Завязался рукопашный бой выдрессированной в Альпийских горах гитлеровской пехоты с советской гвардейской конницей. Обе стороны бились жестоко.
Крыгину бросился в глаза беспомощно стоявший рядом с наповал убитым коньком молоденький боец Саша Водорезов, а в его, почти детскую грудь, направленный широкий штык-кинжал рыжим верзилой.
— Мать…, выругался про себя Григорий, — не успею, пропадет малец. И бросив клинок на темляке, выхватил из-за борта венгерки пистолет который сунул туда перед атакой.
Но командира опередил красноармеец Гунько. Он, будто шутя, взмахнул клинком, и рука верзилы вместе с винтовкой упала на снег.

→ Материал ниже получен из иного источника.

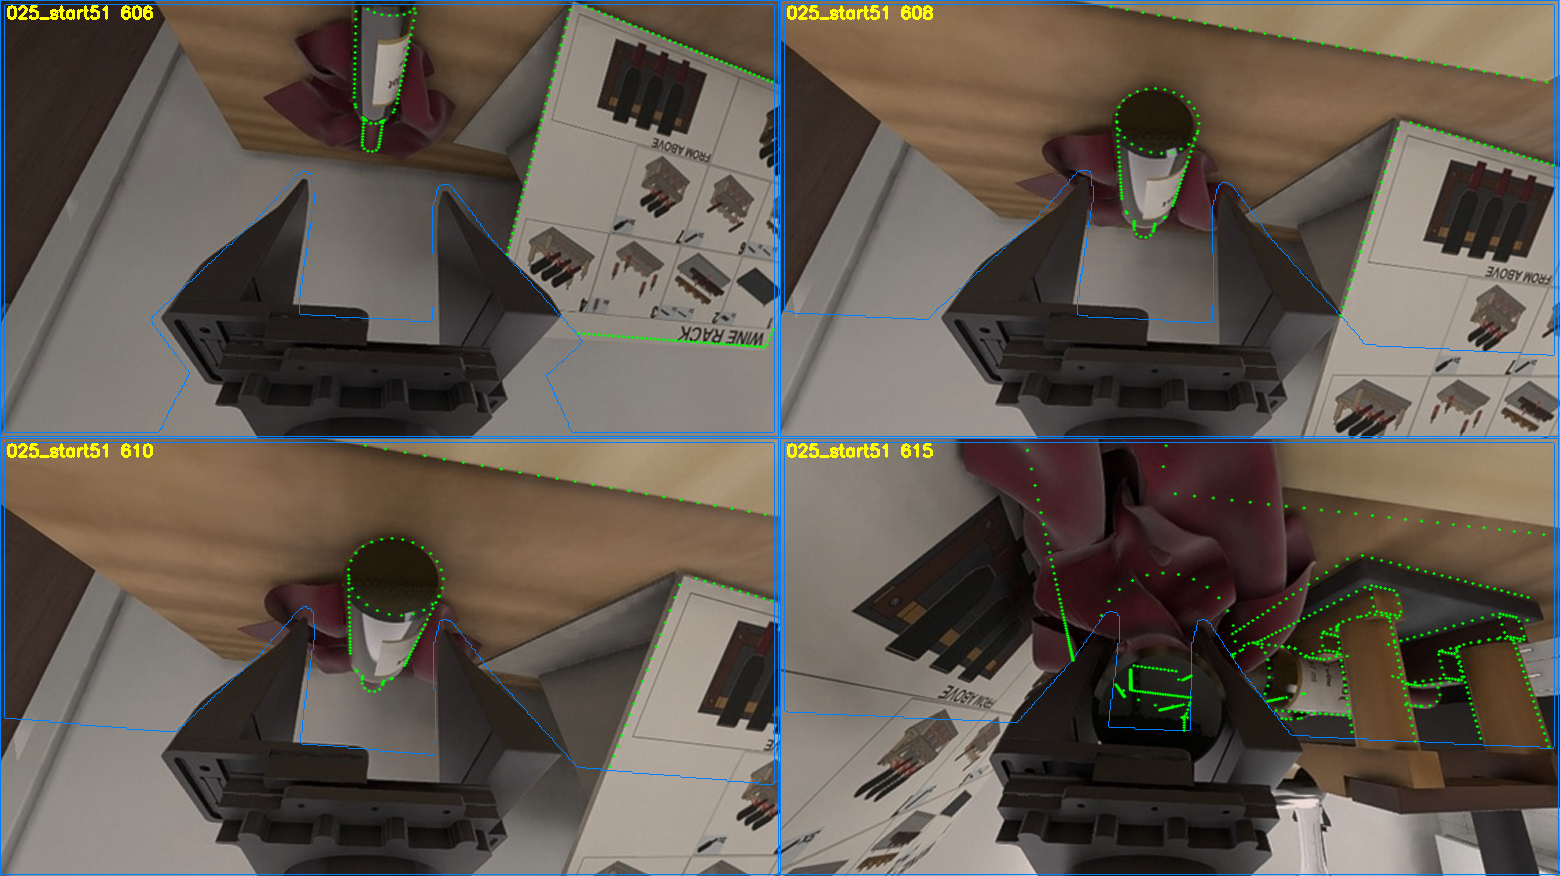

На Егора Гавриловича вскинул автомат другой фашист, однако выпустить очередь не удалось. Налетевший сержант Машков со всего маха, нерасчетливо, опустил клинок на каску врага. Оглушенный солдат упал, но и клинок рассыпался. Перестарались уральские термисты — перекалили.
У Машкова к седлу была приторочена на»живую нитку» большая саперная лопата. Не раздумывая, сорвал ее и, вооружившись этим, казалось, совсем мирным орудием труда, стал рубить попадавшихся под руку гитлеровцев.
Слышались отдельные винтовочные выстрелы и короткие автоматные очереди, ржание коней, звон оружия и боевые выкрики атакующих казаков.
— Бей, кубанцы! — хрясь.
— Руби, гвардейцы! — тресь.
— Пишла кума на базар, купуваты самовар! — выделялся голос Егора Гавриловича. Хрясь.
— Сомовара там чертма, пей той чай хоть из ведра! — Отзывался старшина Шаповаленко.
— Гык-хх! — Выдохнул старшина — и слетела голова фашиста.
Рубили отчаянно: не щадили ни себя, ни, тем более врага. Пленных не было.
Сгоряча хлопцы исковеркали вражеские минометы, тяжелые пулеметы, взорвали боеприпасы, сожгли семнадцать автомашин.
На горизонте маячил Новгород-Северский. До него рукой подать, километров двенадцать, не больше.